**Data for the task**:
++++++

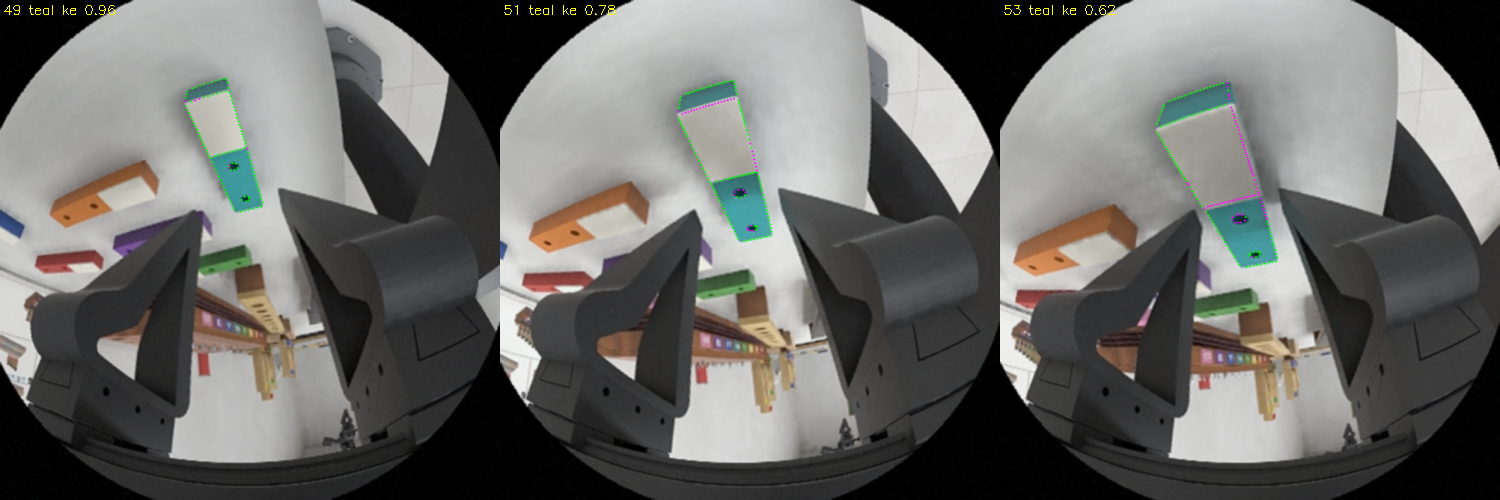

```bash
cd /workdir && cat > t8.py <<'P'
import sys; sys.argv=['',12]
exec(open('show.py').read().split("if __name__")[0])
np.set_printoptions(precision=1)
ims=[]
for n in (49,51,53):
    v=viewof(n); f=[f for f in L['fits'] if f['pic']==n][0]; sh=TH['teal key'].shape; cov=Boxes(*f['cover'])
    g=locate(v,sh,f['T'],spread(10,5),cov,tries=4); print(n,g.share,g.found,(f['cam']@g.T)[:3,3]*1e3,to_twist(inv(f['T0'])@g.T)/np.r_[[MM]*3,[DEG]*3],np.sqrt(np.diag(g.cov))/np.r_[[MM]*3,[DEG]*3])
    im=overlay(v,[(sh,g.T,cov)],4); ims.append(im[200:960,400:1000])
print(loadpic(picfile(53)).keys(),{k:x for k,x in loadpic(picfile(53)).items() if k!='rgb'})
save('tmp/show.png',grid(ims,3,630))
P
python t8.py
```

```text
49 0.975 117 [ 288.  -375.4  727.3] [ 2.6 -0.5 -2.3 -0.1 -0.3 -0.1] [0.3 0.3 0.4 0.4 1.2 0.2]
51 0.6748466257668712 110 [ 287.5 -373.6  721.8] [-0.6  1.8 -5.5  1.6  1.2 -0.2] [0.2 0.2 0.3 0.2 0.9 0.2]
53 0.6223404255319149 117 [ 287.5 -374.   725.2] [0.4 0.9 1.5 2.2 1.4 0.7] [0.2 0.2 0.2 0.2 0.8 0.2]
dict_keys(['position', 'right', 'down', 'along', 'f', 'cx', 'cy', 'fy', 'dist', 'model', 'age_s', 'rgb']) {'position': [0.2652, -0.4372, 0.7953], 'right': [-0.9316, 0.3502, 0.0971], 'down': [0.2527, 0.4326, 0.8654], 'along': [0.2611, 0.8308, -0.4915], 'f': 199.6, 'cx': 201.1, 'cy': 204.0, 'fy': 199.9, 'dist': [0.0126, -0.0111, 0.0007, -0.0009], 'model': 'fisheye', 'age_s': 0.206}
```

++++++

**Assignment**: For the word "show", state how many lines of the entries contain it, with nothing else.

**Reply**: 2